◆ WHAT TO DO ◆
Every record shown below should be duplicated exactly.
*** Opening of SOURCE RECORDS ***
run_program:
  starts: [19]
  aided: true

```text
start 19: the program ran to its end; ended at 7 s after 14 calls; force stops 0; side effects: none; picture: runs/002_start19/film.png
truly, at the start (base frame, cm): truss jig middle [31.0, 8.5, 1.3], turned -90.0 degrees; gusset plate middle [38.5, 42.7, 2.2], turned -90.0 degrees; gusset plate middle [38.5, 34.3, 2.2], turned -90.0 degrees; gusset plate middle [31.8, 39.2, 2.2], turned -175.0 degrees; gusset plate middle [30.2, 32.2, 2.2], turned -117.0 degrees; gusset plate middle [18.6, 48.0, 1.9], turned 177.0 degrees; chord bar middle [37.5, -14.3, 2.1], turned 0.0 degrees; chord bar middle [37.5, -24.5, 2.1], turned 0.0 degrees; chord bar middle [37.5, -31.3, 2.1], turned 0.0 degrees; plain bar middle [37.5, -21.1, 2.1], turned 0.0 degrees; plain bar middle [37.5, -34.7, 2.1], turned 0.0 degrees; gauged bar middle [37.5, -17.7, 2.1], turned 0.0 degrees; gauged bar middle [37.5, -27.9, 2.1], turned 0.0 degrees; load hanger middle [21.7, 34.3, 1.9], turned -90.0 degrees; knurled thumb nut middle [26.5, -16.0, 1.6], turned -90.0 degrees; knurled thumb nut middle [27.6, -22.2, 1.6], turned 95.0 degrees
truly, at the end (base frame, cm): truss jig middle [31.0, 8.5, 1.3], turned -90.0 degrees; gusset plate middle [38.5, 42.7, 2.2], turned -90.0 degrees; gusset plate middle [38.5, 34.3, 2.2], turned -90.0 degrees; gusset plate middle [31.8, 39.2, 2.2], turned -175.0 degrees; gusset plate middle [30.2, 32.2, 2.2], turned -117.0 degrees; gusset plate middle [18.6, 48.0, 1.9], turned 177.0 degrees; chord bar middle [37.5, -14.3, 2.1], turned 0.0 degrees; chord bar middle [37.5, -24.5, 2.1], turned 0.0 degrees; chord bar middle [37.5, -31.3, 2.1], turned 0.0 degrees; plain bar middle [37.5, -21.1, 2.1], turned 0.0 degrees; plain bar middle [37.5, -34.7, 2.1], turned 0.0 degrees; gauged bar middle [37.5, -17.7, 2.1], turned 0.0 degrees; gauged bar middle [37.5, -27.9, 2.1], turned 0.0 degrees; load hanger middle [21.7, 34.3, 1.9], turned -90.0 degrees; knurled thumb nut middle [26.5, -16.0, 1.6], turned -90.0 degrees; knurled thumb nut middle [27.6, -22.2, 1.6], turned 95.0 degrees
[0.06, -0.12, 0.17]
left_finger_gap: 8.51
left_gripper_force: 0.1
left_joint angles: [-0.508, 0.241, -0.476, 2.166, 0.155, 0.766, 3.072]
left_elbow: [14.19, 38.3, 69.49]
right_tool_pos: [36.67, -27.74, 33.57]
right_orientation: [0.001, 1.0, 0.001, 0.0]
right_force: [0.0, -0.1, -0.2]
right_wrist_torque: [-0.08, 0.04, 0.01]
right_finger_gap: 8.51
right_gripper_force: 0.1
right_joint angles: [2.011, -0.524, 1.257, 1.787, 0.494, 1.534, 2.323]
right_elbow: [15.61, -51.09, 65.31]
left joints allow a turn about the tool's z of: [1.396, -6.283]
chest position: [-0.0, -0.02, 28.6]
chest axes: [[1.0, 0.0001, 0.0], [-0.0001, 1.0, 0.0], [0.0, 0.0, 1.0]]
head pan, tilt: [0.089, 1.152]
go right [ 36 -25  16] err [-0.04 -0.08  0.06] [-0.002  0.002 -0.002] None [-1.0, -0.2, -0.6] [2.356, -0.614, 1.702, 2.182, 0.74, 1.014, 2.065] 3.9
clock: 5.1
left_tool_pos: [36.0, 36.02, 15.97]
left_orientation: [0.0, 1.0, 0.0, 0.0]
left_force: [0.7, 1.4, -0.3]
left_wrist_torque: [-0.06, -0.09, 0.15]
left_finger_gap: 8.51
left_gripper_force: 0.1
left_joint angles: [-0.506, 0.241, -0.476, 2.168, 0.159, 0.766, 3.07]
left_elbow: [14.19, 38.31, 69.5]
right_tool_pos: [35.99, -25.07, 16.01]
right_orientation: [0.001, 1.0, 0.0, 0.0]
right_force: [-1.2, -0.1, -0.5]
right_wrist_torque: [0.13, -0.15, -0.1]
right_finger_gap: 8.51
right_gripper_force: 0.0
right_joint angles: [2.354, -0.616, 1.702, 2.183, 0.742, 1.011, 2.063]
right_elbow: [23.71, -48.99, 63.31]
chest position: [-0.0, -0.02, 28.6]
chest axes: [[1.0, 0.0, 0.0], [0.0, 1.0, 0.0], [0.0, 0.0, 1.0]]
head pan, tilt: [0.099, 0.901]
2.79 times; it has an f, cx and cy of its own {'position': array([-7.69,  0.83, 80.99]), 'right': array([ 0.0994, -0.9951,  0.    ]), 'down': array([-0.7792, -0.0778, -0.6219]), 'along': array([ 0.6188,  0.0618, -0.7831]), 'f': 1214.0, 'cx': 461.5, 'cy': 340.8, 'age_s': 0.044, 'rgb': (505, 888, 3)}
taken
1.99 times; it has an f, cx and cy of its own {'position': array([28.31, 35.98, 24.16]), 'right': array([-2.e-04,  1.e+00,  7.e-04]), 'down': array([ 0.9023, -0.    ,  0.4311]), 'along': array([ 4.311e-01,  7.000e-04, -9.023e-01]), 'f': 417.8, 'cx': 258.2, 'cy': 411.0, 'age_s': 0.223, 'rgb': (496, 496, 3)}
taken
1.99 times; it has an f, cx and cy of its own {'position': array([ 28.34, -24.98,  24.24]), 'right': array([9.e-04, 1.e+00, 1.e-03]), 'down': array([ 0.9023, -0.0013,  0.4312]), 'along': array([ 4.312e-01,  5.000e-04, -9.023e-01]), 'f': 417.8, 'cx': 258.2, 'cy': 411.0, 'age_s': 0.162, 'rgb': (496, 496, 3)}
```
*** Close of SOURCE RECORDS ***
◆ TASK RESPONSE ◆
run_program:
  starts: [19]
  aided: true

```text
start 19: the program ran to its end; ended at 7 s after 14 calls; force stops 0; side effects: none; picture: runs/002_start19/film.png
truly, at the start (base frame, cm): truss jig middle [31.0, 8.5, 1.3], turned -90.0 degrees; gusset plate middle [38.5, 42.7, 2.2], turned -90.0 degrees; gusset plate middle [38.5, 34.3, 2.2], turned -90.0 degrees; gusset plate middle [31.8, 39.2, 2.2], turned -175.0 degrees; gusset plate middle [30.2, 32.2, 2.2], turned -117.0 degrees; gusset plate middle [18.6, 48.0, 1.9], turned 177.0 degrees; chord bar middle [37.5, -14.3, 2.1], turned 0.0 degrees; chord bar middle [37.5, -24.5, 2.1], turned 0.0 degrees; chord bar middle [37.5, -31.3, 2.1], turned 0.0 degrees; plain bar middle [37.5, -21.1, 2.1], turned 0.0 degrees; plain bar middle [37.5, -34.7, 2.1], turned 0.0 degrees; gauged bar middle [37.5, -17.7, 2.1], turned 0.0 degrees; gauged bar middle [37.5, -27.9, 2.1], turned 0.0 degrees; load hanger middle [21.7, 34.3, 1.9], turned -90.0 degrees; knurled thumb nut middle [26.5, -16.0, 1.6], turned -90.0 degrees; knurled thumb nut middle [27.6, -22.2, 1.6], turned 95.0 degrees
truly, at the end (base frame, cm): truss jig middle [31.0, 8.5, 1.3], turned -90.0 degrees; gusset plate middle [38.5, 42.7, 2.2], turned -90.0 degrees; gusset plate middle [38.5, 34.3, 2.2], turned -90.0 degrees; gusset plate middle [31.8, 39.2, 2.2], turned -175.0 degrees; gusset plate middle [30.2, 32.2, 2.2], turned -117.0 degrees; gusset plate middle [18.6, 48.0, 1.9], turned 177.0 degrees; chord bar middle [37.5, -14.3, 2.1], turned 0.0 degrees; chord bar middle [37.5, -24.5, 2.1], turned 0.0 degrees; chord bar middle [37.5, -31.3, 2.1], turned 0.0 degrees; plain bar middle [37.5, -21.1, 2.1], turned 0.0 degrees; plain bar middle [37.5, -34.7, 2.1], turned 0.0 degrees; gauged bar middle [37.5, -17.7, 2.1], turned 0.0 degrees; gauged bar middle [37.5, -27.9, 2.1], turned 0.0 degrees; load hanger middle [21.7, 34.3, 1.9], turned -90.0 degrees; knurled thumb nut middle [26.5, -16.0, 1.6], turned -90.0 degrees; knurled thumb nut middle [27.6, -22.2, 1.6], turned 95.0 degrees
[0.06, -0.12, 0.17]
left_finger_gap: 8.51
left_gripper_force: 0.1
left_joint angles: [-0.508, 0.241, -0.476, 2.166, 0.155, 0.766, 3.072]
left_elbow: [14.19, 38.3, 69.49]
right_tool_pos: [36.67, -27.74, 33.57]
right_orientation: [0.001, 1.0, 0.001, 0.0]
right_force: [0.0, -0.1, -0.2]
right_wrist_torque: [-0.08, 0.04, 0.01]
right_finger_gap: 8.51
right_gripper_force: 0.1
right_joint angles: [2.011, -0.524, 1.257, 1.787, 0.494, 1.534, 2.323]
right_elbow: [15.61, -51.09, 65.31]
left joints allow a turn about the tool's z of: [1.396, -6.283]
chest position: [-0.0, -0.02, 28.6]
chest axes: [[1.0, 0.0001, 0.0], [-0.0001, 1.0, 0.0], [0.0, 0.0, 1.0]]
head pan, tilt: [0.089, 1.152]
go right [ 36 -25  16] err [-0.04 -0.08  0.06] [-0.002  0.002 -0.002] None [-1.0, -0.2, -0.6] [2.356, -0.614, 1.702, 2.182, 0.74, 1.014, 2.065] 3.9
clock: 5.1
left_tool_pos: [36.0, 36.02, 15.97]
left_orientation: [0.0, 1.0, 0.0, 0.0]
left_force: [0.7, 1.4, -0.3]
left_wrist_torque: [-0.06, -0.09, 0.15]
left_finger_gap: 8.51
left_gripper_force: 0.1
left_joint angles: [-0.506, 0.241, -0.476, 2.168, 0.159, 0.766, 3.07]
left_elbow: [14.19, 38.31, 69.5]
right_tool_pos: [35.99, -25.07, 16.01]
right_orientation: [0.001, 1.0, 0.0, 0.0]
right_force: [-1.2, -0.1, -0.5]
right_wrist_torque: [0.13, -0.15, -0.1]
right_finger_gap: 8.51
right_gripper_force: 0.0
right_joint angles: [2.354, -0.616, 1.702, 2.183, 0.742, 1.011, 2.063]
right_elbow: [23.71, -48.99, 63.31]
chest position: [-0.0, -0.02, 28.6]
chest axes: [[1.0, 0.0, 0.0], [0.0, 1.0, 0.0], [0.0, 0.0, 1.0]]
head pan, tilt: [0.099, 0.901]
2.79 times; it has an f, cx and cy of its own {'position': array([-7.69,  0.83, 80.99]), 'right': array([ 0.0994, -0.9951,  0.    ]), 'down': array([-0.7792, -0.0778, -0.6219]), 'along': array([ 0.6188,  0.0618, -0.7831]), 'f': 1214.0, 'cx': 461.5, 'cy': 340.8, 'age_s': 0.044, 'rgb': (505, 888, 3)}
taken
1.99 times; it has an f, cx and cy of its own {'position': array([28.31, 35.98, 24.16]), 'right': array([-2.e-04,  1.e+00,  7.e-04]), 'down': array([ 0.9023, -0.    ,  0.4311]), 'along': array([ 4.311e-01,  7.000e-04, -9.023e-01]), 'f': 417.8, 'cx': 258.2, 'cy': 411.0, 'age_s': 0.223, 'rgb': (496, 496, 3)}
taken
1.99 times; it has an f, cx and cy of its own {'position': array([ 28.34, -24.98,  24.24]), 'right': array([9.e-04, 1.e+00, 1.e-03]), 'down': array([ 0.9023, -0.0013,  0.4312]), 'along': array([ 4.312e-01,  5.000e-04, -9.023e-01]), 'f': 417.8, 'cx': 258.2, 'cy': 411.0, 'age_s': 0.162, 'rgb': (496, 496, 3)}
```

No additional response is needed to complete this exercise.